“The 2018 Clos de Vougeot Grand Cru “Cuvée Classique” displays good amplitude on the nose, incense and iris flower permeating the vibrant black fruit; there is real depth and complexity here. The mineral-driven palate is very well balanced with gentle grip and a chalky finish similar to the Vieilles Vignes. Superb. Drink: 2024-2055. 96 points
It had been several years since I had sat down and tasted with winemaker and proprietor and president of the BIVB, François Labet. Our previous two meetings were cancelled due to surgery and pandemic respectively, though finally we were able to meet on the first sunny morning of my five-week stretch in Burgundy. I also had the chance to meet Labet’s son, Edouard, who will be stepping into his father’s shoes after entering the domaine in 2018. When Edouard exited the room for a moment, François took the opportunity praise his son, noting the role he has played in revising ideas and practices, including ushering biodynamics into the vineyard, even though organic viticulture was incepted as far back as in 1992. “You cannot see it in the vineyard but you can taste the difference in the wine,” he told me. There is also no SO2 used at harvest, while the use of whole clusters is less dogmatic than in the past.
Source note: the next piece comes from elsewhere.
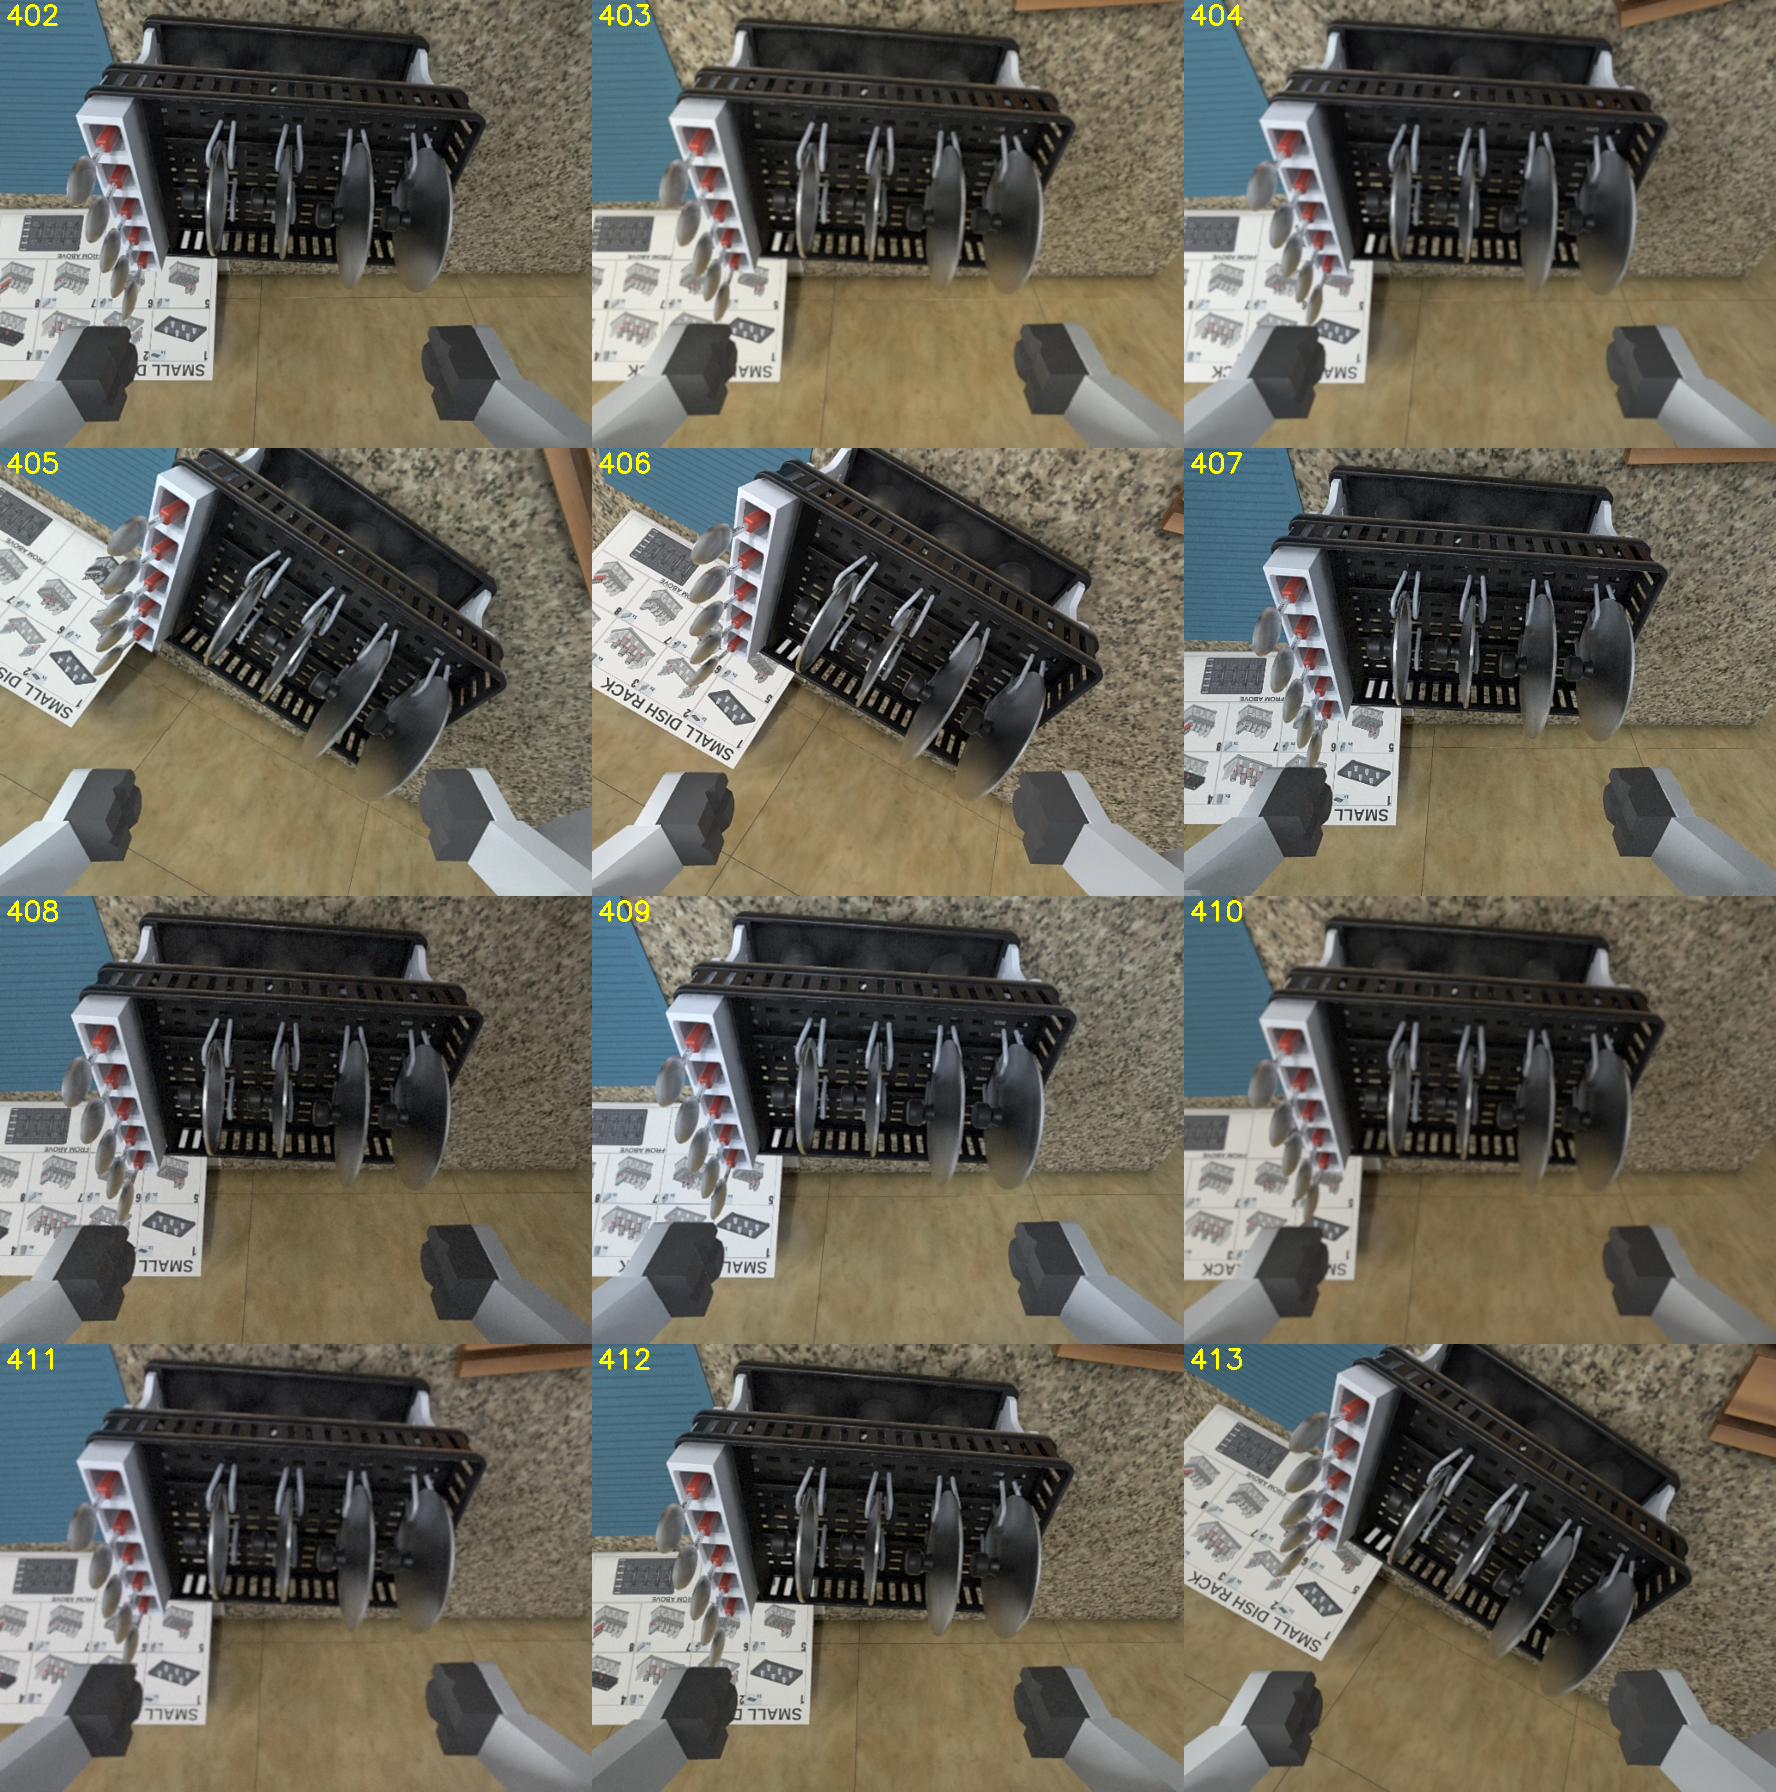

Together we tasted through both the 2018s and 2019s for Château de la Tour and Domaine Pierre Labet/François Labet. “It was quite an easy vintage in the vineyard,” François Labet told me. “It was in line with 2018: a warm and long summer. The flowering was difficult in 2019 because it was cold and rainy whereas in 2020 the flowering took three weeks. We had some heat waves in early summer and then the rest was pretty balanced. We started picking the 2019s on 27 August, starting with the old vines and we finished two weeks later. Everyone rushed into the vineyard because they were scared of the heat wave but the forecast of rain meant we took our time. We ended up with 22mm of rain on the second day of the harvest and this changed the fruit. We gained 8% in weight per berry. In one week the vines absorbed that moisture and the berries that were a bit too hard became fleshier. We are extending the barrel ageing for the 2019 so that for the Château de la Tour it is 22 months. I would have liked longer with the 2018s. We do whatever the wines need. We have custom made barrels. We buy the staves and cooper makes the barrels once the wine is made. In 2018 we picked from 4 September for the whites and the 2019 a couple of weeks later. All the wines in 2018 and 2019 are below 14° alcohol.” I also asked him about his approach towards the whites. “We conduct a long press cycle of crushed grapes that is scaled up. There is no SO2 and we allow a micro-oxidation in the vat below the press. Then the juice is transferred into vat and after débourbage [clarification] it is transferred into barrel straightaway with no inoculation. Sylvain Pataille consults for the whites.”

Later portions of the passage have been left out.